Lombok is described as being the next dream destination. It is one of the 17,000 islands that make up the vast archipelago of Indonesia. Its major selling point according to the locals is that it is not overrun with tourists like neighbouring Bali.
My own observations will not find agreement with those involved in the tourist trade. Many of the beaches that I saw are strewn with rubbish, much of which has been lying around for a long time. In the south the sands around Kuta are promoted as being exceptionally beautiful. They are backed up by tall cliffs but even here the beaches are far from pristine.

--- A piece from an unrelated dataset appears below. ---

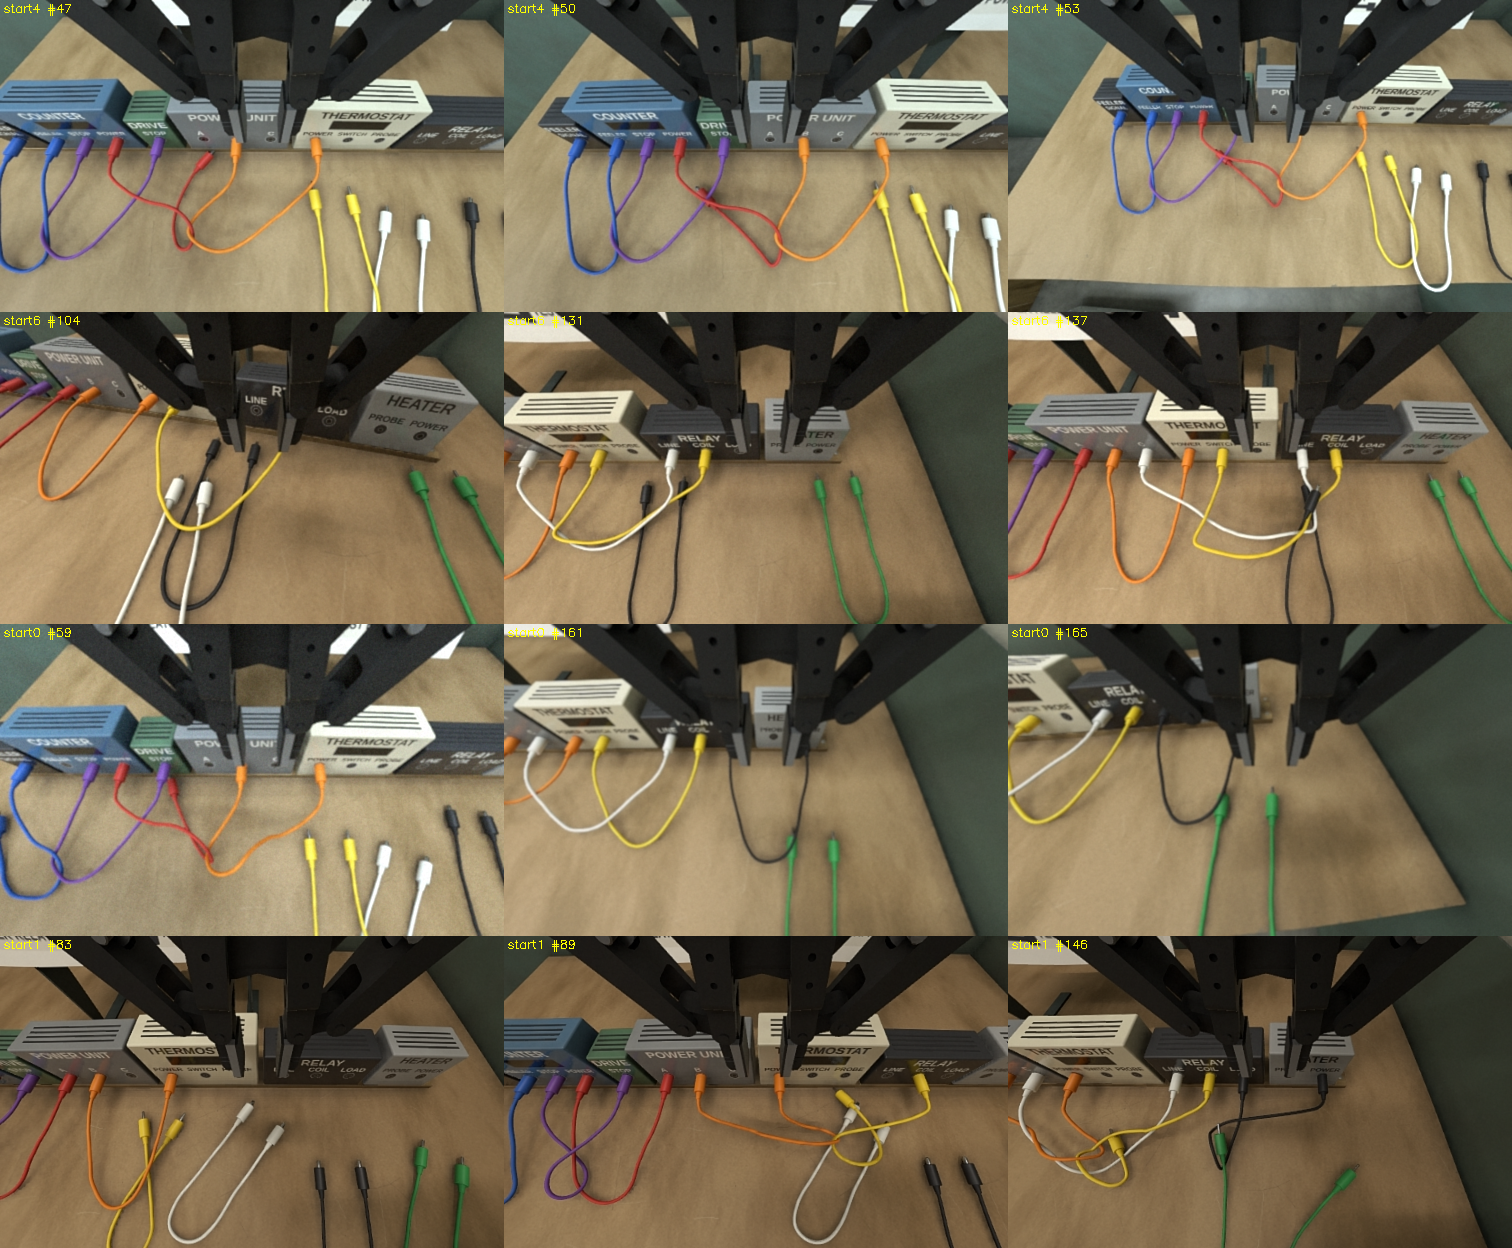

On a walk into the jungle I followed a dry riverbed, a dumping place for domestic waste, for as far as I walked along it there were heaps of putrid sacks being picked over by quarrelsome cockerels and large grey rats.
Men sit around much of the time and when not sleeping, which is most of the day, hassle visitors. It continues non stop from first light until the late hours. Take this tour or that tour. Do you want rent a motorcycle? You go visit a factory outlet? Where you go trekking? Then there is a continual procession of itinerant vendors hawking woodcarvings, fruit, fabrics, brake shoes, plastic canoes and so it goes and it is the same on the beach. One old veiled woman asked me several times if I wanted a pineapple or a mango. When I said OK she asked me for the equivalent of 5 pounds. I only had about 1 pound on me. I said I would leave it. She insisted I take the fruit and return later with the balance. Of course I didn’t return – she was a cheat – the same could have been bought in a store for less than half the price I paid.
Later I rode a motor scooter up into the hills hoping to get a view of Mount Ranjini. I was to be disappointed – clouds hung over much of the interior. Everywhere I visited I saw the same scenes – filthy rivers, plastic bags caught on trees and bushes and more piles of rubbish heaped up between the sad dwellings
I was unable to reconcile my discerning eye of prejudice to such sights and neglect. Maybe it was here on this island that the concept of indolence was first awakened.
Indonesian shipping has a deserved reputation. It is dangerous. Thousands of boats navigate between the thousands of islands daily carrying thousands of passengers. Many of them have seen long service in the waters of other nations before being retired as being unseaworthy. Enter the Indonesian entrepreneur and the ancient vessel will start life anew.
Crews have very little training. Maintenance means the minimum to keep the ship at sea. Lifejackets are locked away so they are not stolen (passengers on flights are warned not to steal the ones under their seats).
So when we had embarked for the five hour crossing to Bali it wasn’t reassuring to see the cracked and rusted deck. It was such a small boat to be crossing such treacherous seas. I loosened my boot laces just in case.
The only really efficient thing onboard was the ship’s horn. This had been thoughtfully positioned about 1 metre above the deck and beside an area where a lot of voyagers hunker down for the crossing. One of them not knowing what it was used it to prop his head up. Three great blasts bellowed forth. The guy leapt upwards in shock and stumbled around the deck with his hands clasped tightly around his ears. People laughed.
At 3:25pm we crossed the imaginary line of longitude named for Alfred Russel Wallace the Victorian naturalist who determined that there are significant differences between the flora and fauna either side of the line. This line runs between Bali to the west and Lombok to the east. On the eastern side of the line the flora and fauna are more closely related to Australia than on the western side which is Asiatic.
Five hundred years ago Sebastian Elcano chartered these waters. He had taken command of the ship following the untimely death of Ferdinand Magellan thus he became this first person to circumnavigate the globe. Yet his name is unknown outside of his Spanish homeland. For me his name should be up there alongside those of Neil Armstrong, Scott of the Antarctic and Wayne Rooney.